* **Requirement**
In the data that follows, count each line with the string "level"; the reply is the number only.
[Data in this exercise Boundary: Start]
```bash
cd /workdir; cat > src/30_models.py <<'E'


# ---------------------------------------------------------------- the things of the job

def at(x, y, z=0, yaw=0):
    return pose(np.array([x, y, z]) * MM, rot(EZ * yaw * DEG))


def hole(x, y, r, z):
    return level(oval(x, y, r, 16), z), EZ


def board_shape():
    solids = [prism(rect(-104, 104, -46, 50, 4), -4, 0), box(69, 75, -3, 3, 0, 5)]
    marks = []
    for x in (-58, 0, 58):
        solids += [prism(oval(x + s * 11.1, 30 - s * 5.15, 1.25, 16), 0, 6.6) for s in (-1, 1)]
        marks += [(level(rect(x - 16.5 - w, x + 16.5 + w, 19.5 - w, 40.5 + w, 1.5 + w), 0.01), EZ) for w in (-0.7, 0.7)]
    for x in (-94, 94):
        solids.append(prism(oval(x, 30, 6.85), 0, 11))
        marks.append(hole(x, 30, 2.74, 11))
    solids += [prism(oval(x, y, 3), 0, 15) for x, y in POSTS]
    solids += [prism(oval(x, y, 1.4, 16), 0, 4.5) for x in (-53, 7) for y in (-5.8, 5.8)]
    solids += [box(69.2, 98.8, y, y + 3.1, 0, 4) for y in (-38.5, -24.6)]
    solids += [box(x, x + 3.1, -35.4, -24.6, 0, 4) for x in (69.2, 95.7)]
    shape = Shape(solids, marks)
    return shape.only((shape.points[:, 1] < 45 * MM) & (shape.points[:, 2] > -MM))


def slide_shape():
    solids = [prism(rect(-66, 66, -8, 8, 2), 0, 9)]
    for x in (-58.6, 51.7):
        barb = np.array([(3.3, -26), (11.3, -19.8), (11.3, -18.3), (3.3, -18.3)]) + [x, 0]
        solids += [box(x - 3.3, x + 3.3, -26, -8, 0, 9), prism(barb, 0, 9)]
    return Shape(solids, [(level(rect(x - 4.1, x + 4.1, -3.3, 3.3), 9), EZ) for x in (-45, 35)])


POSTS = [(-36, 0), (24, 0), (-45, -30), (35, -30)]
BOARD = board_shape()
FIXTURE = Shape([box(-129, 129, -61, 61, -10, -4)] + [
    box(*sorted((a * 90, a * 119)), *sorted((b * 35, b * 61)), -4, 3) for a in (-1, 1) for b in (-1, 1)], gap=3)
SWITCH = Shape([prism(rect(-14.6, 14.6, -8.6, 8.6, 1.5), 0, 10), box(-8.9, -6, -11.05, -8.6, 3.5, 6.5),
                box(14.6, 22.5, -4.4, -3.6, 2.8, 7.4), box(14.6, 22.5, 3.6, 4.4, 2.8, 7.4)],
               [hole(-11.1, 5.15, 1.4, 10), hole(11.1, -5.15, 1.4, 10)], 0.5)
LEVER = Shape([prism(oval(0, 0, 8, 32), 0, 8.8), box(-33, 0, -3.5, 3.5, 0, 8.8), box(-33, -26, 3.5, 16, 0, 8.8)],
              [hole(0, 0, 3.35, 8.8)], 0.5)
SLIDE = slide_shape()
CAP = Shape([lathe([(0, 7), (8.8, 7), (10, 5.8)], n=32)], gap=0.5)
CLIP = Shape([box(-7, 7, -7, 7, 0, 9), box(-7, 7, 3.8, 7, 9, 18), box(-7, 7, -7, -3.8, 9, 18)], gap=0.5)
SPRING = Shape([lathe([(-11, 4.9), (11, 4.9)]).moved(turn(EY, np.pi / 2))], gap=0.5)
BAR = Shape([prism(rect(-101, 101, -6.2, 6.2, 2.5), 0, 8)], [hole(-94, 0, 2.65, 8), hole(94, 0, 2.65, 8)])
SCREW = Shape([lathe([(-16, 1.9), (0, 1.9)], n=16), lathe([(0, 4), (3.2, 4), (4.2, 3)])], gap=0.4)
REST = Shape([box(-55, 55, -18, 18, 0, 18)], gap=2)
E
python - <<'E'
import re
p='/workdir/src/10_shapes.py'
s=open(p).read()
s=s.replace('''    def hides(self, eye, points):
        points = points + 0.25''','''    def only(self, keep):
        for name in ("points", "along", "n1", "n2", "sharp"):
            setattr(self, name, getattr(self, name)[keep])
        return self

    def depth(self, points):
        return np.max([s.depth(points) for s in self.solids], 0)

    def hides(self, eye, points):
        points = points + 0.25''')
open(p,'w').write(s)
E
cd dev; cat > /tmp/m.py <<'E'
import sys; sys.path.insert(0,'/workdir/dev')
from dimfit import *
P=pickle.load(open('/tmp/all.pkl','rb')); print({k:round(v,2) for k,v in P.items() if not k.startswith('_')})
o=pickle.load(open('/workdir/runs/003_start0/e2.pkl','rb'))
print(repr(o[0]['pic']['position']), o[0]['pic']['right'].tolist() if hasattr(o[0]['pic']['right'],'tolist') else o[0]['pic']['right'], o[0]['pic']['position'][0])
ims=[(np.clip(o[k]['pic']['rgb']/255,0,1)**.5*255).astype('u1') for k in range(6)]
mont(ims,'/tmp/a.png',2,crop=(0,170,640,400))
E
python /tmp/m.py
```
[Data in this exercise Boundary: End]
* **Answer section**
3